Keeping up to date on developments in rescue technology and evaluating equipment to ensure it is optimized for both comfort and safety is one of the most critical parts of his job. “Technology is driving just about every industry worldwide, and it’s no different in the rescue business or with the equipment we use,” he says. 
 
Finally, he is excited about finding new and better ways to listen to the voice of the customer in order to keep improving everything Roco does. 

Chad is trained extensively in executive leadership and planning, technical rescue operations, hazardous materials management, and more. He holds a COSS (Certified Occupational Safety Specialist) certification and a CFO (Chief Fire Officer designation). He is a certified EMT and is certified by the American Heart Association in Basic Life Support. He received accolades from the St.

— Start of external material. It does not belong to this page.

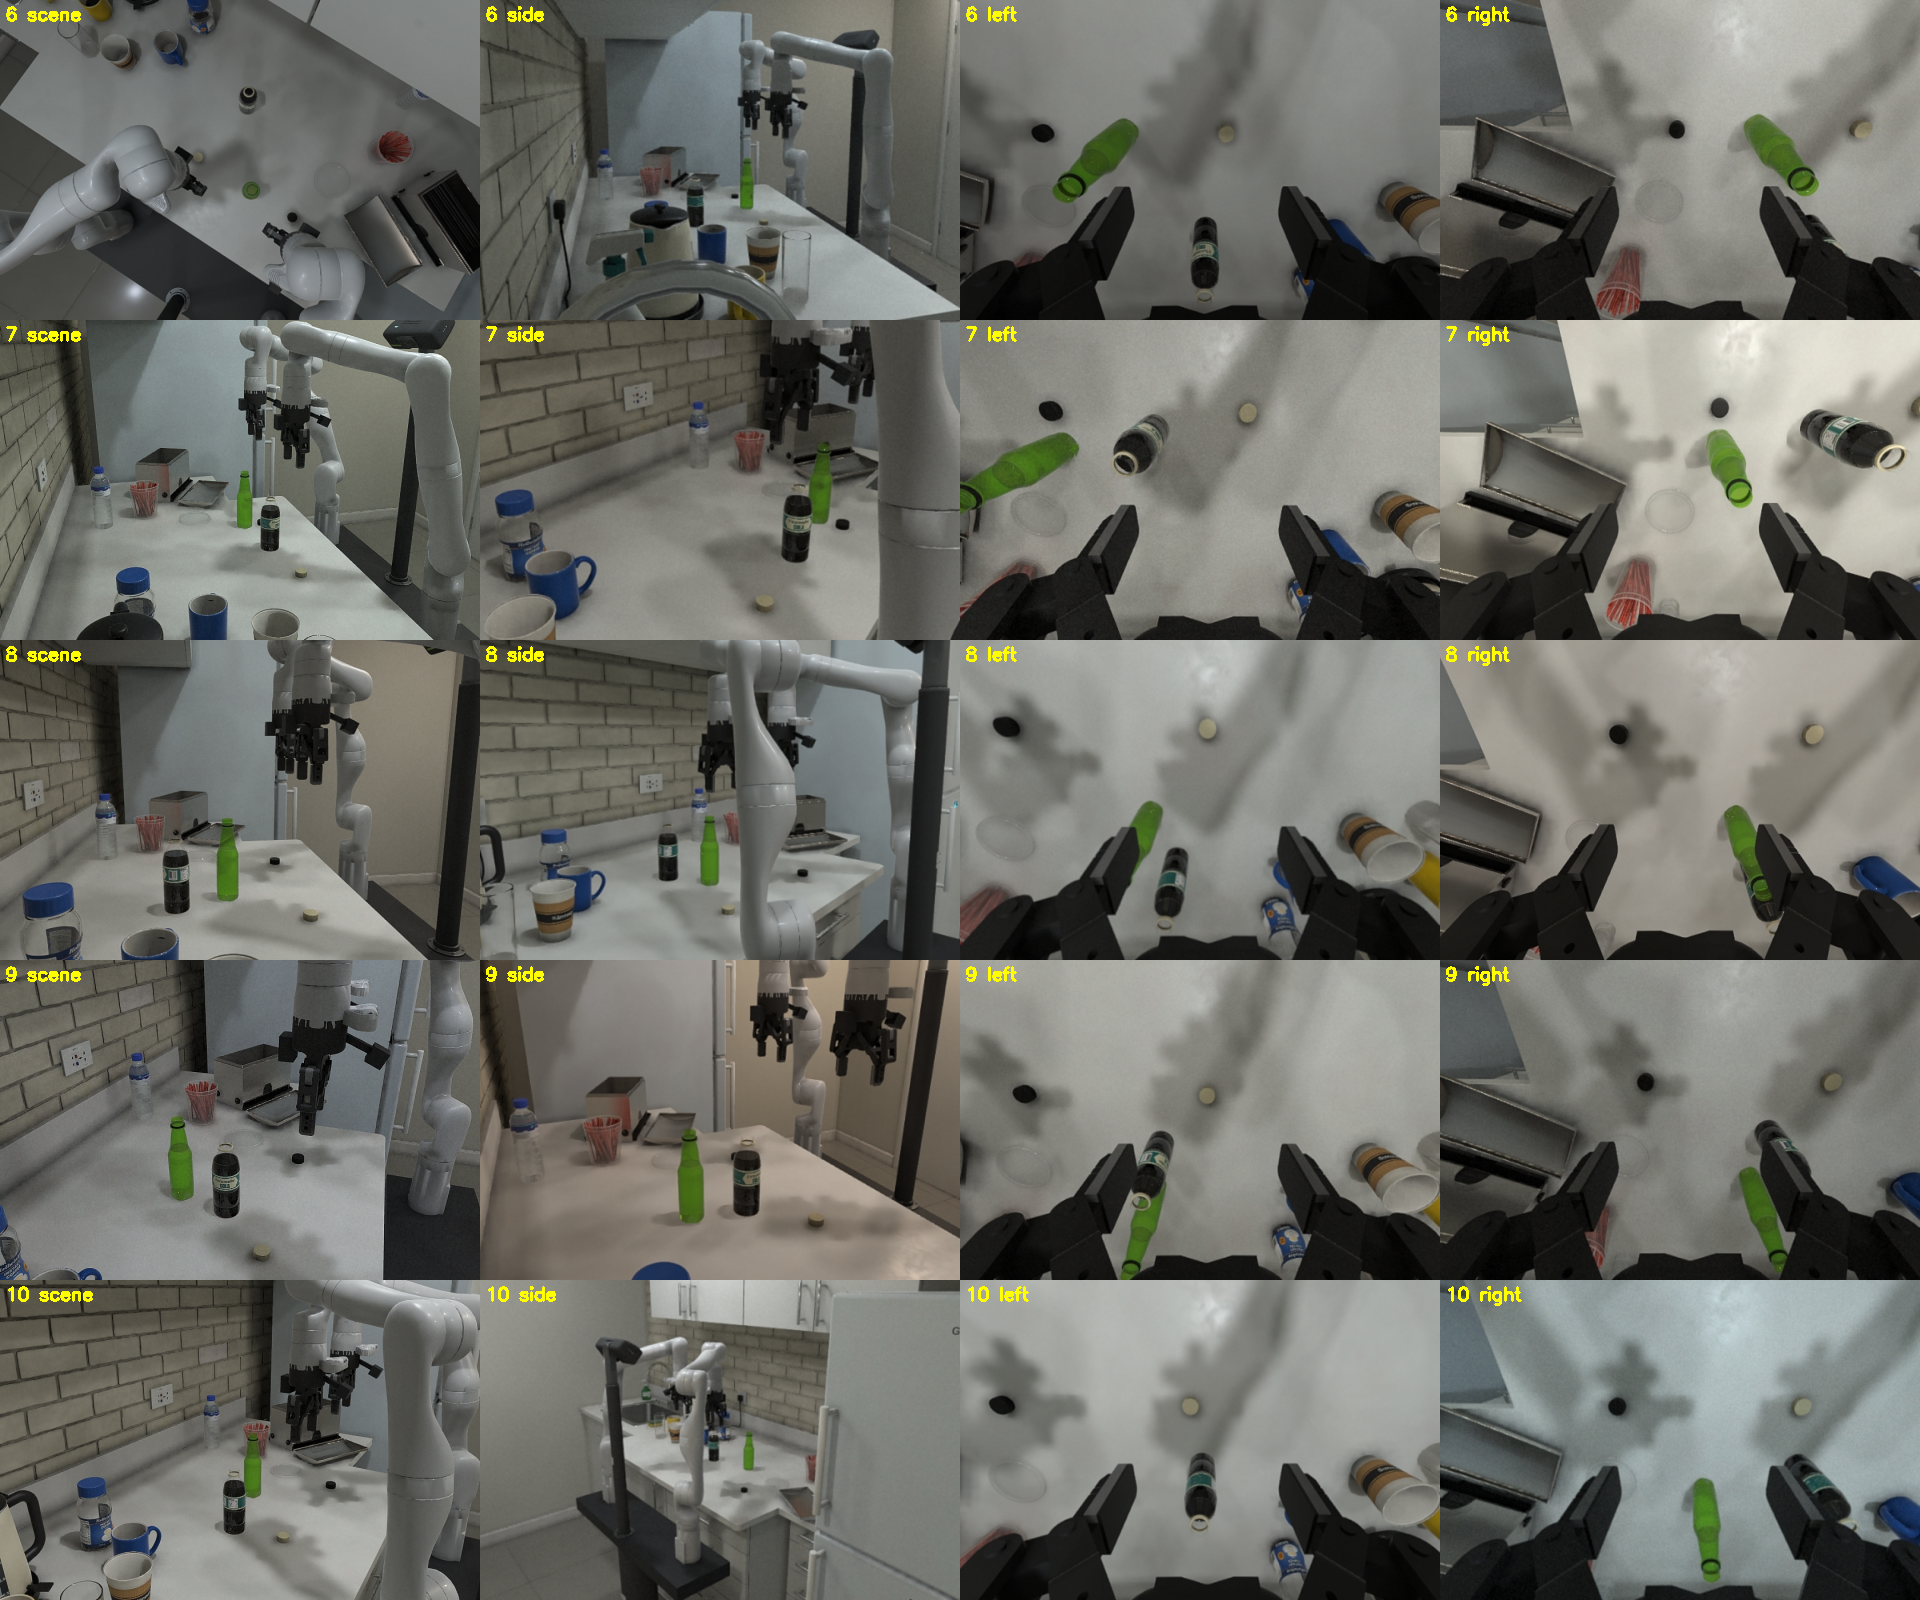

George Fire Protection District as Chief Officer of the Year in 2016 and a Unit Commendation Award in 2014. He is also a sought-after speaker, having presented at first responder training conferences nationwide, and his work has been published in a variety of national publications.

In his spare time, Chad enjoys spending time with his two young sons, coaching their basketball teams, and taking them on trips to visit family. He attends St. Jude Catholic Church in Baton Rouge, and he is a big fan of the LSU Tigers.